Портрет даётся экспозиционно или лейтмотивно; он яркий, рельефный, контрастный окружению героя. Моррис выражает в портрете внешние особенности персонажа, его внутреннюю жизнь, отношения с миром, «вписывая» портреты в рамки пейзажных зарисовок, превращая персонажи в часть природы. В его поэмах и romances прослеживается контраст между внешним обликом и духовной сущностью персонажа. Зло у Морриса рядится в одежды дам, рыцарей, добрых людей, добро зачастую одевается в лохмотья, становится внешне несовершенным, чтобы однажды показать истинное прекрасное лицо, проявить свою высшую суть. Одним из колоритных приёмов создания портрета служит противопоставление образа персонажа самому себе. Портреты
у Морриса – постоянно меняющиеся характеристики героя, зависящие от его душевного состояния, эмоционального настроя. Они могут быть динамичными и скульптурными, они всегда пластичны; через движения, позы, мимику, жесты, речь они демонстрируют формы поведения персонажа.

Моррис создаёт и многочисленные пейзажи: топографические и живописные. Топографические пейзажи встречаются в статьях, лекциях при ссылке на страну и её культуру. Живописно-топографические пейзажи свойственны стилистике эпистолярного жанра. Живописный пейзаж рисует озеро, лес, луг, остров, город, утро, вечер, туман, свет, ветер. При этом Моррис «оживляет» пейзажи, превращая их в одушевлённые сущности. Фоном в его произведениях служит живописная английская сельская местность. Многие живописания вольных сельских просторов связаны с детством писателя. Существенным в его «пейзажной живописи» является концепт «сад» – возделанная и украшенная человеком природа. Он был увлечён и суровой техникой северного пейзажа, которая сильно ощущается в его поздних работах.

Моррис живописует и первозданную природу Исландии и Ирландии, и рисует яркие городские пейзажи, предпочитая средневековые европейские города с замками, мостами, колокольнями, часовнями, шпилями, флюгерами. Его «Лондон» – средневековый город будущего, утопающий в лугах и садах. Более всего Моррису импонировал архитектурный пейзаж, в том числе готический. В его книгах, кроме дремучих лесов, таинственных озёр, волшебных островов, загадочных долин, есть готические замки и их живописные руины.

Пейзаж у Морриса, как и портрет, имеет тенденцию к перевоплощению, взаимозаменяемости. В его пейзажах дворцы превращаются в руины, исчезают с лица земли; острова преобразуются в цветущие сады, непроходимые чащи, земли, где царит ничто. В свою очередь, «готические» развалины замков, руины церквей, пустоши сменяются зелёным раздольем, природно-архитектурным великолепием. Сосуществование природного и архитектурного ландшафтов было, по Моррису, чертой архитектуры будущего.

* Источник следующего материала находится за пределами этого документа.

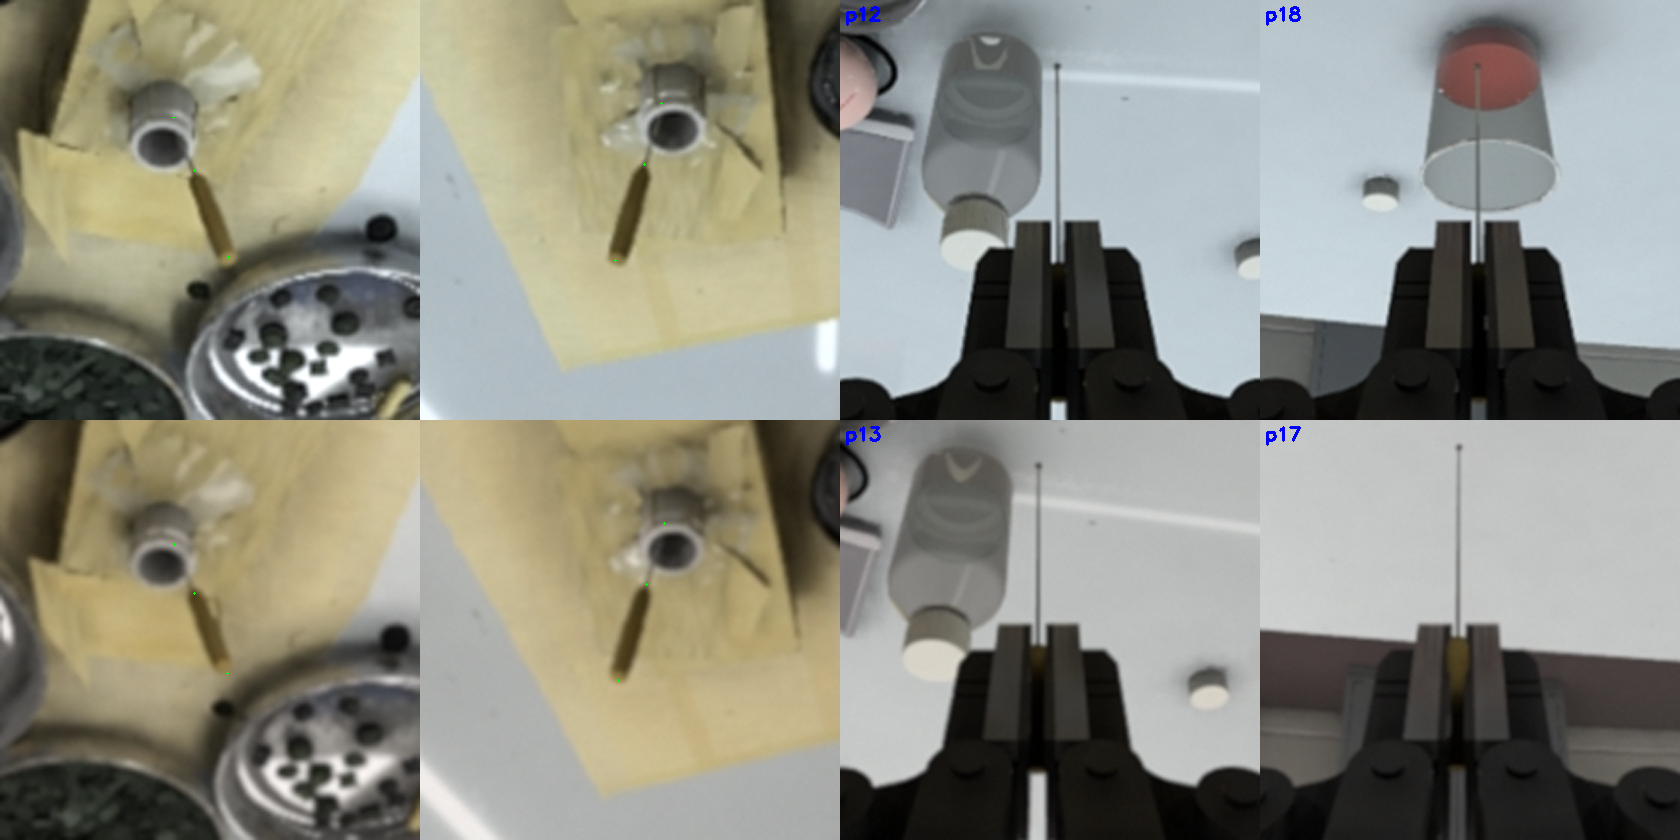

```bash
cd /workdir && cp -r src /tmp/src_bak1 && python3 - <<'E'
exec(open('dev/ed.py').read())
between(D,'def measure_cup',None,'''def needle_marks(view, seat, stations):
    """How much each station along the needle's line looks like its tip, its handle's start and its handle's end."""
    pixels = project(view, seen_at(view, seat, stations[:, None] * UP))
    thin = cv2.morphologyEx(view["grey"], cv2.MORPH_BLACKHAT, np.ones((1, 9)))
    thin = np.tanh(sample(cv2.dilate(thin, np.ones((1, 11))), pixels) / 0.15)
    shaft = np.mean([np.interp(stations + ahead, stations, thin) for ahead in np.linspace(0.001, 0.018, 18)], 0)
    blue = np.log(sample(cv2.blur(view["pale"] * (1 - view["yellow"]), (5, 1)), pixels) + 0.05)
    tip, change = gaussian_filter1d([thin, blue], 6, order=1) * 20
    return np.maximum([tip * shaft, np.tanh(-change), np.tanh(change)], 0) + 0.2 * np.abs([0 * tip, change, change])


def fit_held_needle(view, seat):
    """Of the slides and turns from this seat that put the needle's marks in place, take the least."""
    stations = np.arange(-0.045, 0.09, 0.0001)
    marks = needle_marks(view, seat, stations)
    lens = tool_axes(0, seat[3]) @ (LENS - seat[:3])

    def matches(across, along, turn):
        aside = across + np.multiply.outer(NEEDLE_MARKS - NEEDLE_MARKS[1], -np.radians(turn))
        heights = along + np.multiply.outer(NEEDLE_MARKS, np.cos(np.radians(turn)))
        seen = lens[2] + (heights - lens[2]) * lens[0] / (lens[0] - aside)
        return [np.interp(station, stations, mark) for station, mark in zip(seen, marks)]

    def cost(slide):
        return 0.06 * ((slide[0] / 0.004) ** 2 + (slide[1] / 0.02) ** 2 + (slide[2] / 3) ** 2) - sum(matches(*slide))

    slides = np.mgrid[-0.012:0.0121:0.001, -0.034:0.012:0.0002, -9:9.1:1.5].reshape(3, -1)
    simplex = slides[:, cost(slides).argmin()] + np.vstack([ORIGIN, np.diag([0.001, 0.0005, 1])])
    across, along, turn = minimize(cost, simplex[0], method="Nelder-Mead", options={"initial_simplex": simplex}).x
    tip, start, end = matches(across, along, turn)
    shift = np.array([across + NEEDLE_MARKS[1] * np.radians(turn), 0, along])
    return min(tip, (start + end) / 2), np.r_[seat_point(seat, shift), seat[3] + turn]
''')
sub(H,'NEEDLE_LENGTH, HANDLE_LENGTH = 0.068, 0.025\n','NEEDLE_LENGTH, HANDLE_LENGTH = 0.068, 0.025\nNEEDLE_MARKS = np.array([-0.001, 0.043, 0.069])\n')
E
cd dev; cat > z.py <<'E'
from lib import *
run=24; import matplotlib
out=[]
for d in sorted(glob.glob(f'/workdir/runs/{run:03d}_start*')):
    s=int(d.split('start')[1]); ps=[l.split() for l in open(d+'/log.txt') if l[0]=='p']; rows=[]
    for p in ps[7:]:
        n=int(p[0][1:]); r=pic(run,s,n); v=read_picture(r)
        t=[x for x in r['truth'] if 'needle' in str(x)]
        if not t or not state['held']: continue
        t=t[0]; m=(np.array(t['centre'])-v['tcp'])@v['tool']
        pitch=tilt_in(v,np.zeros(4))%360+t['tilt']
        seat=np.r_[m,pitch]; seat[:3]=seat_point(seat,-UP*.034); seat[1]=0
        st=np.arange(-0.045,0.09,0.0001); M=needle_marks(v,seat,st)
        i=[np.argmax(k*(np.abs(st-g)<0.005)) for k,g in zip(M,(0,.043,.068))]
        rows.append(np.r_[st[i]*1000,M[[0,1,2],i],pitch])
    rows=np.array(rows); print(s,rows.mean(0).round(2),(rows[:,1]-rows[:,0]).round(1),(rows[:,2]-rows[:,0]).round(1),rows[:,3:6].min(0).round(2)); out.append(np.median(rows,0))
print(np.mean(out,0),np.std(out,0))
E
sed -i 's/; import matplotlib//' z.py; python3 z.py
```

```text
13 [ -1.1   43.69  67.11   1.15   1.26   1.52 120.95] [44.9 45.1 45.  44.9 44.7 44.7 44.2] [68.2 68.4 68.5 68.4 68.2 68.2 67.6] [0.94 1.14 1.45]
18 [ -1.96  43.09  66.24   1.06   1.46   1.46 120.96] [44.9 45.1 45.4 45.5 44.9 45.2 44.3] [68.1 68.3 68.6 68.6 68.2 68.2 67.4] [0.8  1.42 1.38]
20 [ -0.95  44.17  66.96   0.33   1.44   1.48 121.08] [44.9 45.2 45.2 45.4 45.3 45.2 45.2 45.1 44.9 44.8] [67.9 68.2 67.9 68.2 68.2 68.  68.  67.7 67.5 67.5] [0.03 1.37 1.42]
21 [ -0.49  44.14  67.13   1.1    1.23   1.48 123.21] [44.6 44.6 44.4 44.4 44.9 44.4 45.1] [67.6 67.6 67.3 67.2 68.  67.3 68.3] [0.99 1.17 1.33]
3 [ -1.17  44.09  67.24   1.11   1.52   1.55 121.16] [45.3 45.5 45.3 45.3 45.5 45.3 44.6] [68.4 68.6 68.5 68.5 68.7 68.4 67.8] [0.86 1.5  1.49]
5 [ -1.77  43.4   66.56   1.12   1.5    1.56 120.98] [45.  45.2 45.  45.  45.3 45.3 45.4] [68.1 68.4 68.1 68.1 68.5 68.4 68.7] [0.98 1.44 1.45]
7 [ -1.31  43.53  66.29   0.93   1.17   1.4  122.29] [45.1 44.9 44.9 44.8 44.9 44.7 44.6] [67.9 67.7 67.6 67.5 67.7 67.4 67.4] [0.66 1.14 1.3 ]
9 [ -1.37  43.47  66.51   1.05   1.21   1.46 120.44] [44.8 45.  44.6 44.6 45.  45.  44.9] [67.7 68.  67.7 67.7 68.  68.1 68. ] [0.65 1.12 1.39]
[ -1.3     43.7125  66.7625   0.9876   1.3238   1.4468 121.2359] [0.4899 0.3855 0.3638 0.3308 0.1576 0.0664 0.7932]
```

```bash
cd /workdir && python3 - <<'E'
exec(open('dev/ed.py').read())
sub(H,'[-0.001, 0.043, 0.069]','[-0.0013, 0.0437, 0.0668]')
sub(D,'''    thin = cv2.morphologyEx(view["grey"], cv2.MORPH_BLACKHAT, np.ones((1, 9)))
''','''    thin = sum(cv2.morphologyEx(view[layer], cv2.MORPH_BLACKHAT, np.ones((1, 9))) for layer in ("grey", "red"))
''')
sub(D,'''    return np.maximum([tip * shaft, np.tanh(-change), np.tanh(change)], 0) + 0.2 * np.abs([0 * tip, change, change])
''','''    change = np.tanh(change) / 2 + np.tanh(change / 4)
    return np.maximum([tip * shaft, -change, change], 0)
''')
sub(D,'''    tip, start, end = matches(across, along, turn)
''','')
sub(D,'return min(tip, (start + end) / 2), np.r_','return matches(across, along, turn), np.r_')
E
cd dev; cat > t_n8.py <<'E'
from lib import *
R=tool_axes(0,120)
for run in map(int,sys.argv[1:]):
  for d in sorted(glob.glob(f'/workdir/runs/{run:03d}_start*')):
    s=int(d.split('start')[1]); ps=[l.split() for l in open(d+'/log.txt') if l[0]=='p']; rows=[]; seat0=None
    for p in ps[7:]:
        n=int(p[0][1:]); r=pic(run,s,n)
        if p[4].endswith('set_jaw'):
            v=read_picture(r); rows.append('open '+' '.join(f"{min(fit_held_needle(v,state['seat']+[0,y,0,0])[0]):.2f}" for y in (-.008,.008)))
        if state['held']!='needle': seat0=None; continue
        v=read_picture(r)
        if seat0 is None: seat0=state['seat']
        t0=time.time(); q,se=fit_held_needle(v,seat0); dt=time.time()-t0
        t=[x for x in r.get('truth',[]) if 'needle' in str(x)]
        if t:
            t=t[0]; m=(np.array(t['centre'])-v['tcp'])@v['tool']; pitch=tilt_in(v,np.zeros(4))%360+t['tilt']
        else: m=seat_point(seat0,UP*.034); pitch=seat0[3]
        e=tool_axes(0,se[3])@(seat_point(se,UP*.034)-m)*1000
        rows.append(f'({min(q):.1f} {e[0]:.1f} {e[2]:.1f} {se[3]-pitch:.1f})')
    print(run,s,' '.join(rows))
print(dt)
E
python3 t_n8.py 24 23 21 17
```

Моррис мыслил природу как одухотворённую сущность. Ему было понятно то, что объединяет животный и растительный мир с людьми; в природе он усматривал индивидуальное начало, близкое человеческой душе, находил
в ней радость, утешение, неиссякаемый источник вдохновения. С ней были связаны его поэтические «пейзажи души», которые он «рисовал» в минуты душевного непокоя, используя в стихах всю палитру человеческих чувств.

В
32

отличие от портрета и пейзажа, обладающих динамичностью и живописностью, интерьер и натюрморт у Морриса характеризуются статичностью
и декоративностью. С помощью этих жанров он украшал художественный текст, как украшал ткани, обои, гобелены, ковры рисунками и орнаментами.

Один из лейтмотивов литературного творчества Морриса – вещь, сродная человеку, как бы сросшаяся с его жизнью и домом. В его произведениях красивые предметы интерьера возбуждают в душе человека радость, эстетическое наслаждение. Он рассматривает составляющие интерьера как необходимые принадлежности человеческого окружения, определяющие своим присутствием его значимость. Особенностью его текстов является эстетизация декоративных описаний интерьеров любого уровня – от лесной хижины, дома крестьянина, ремесленника до мастерски декорированных палат, роскошного средневекового замка. Такие описания становятся стилевой доминантой – писателю важно показать необычность обстановки, окружающей персонажи, создать «интерьерное празднество». Важное место в стилистике Морриса занимают символичные интерьерные описания, служащие фоном целостного изображения: описания жилищ, мебели, ковров, гобеленов, витражей, росписей, тканей, одежд, ювелирных изделий. Он декорирует произведения так же, как декорировал дома, заполняя их своими творческими идеями.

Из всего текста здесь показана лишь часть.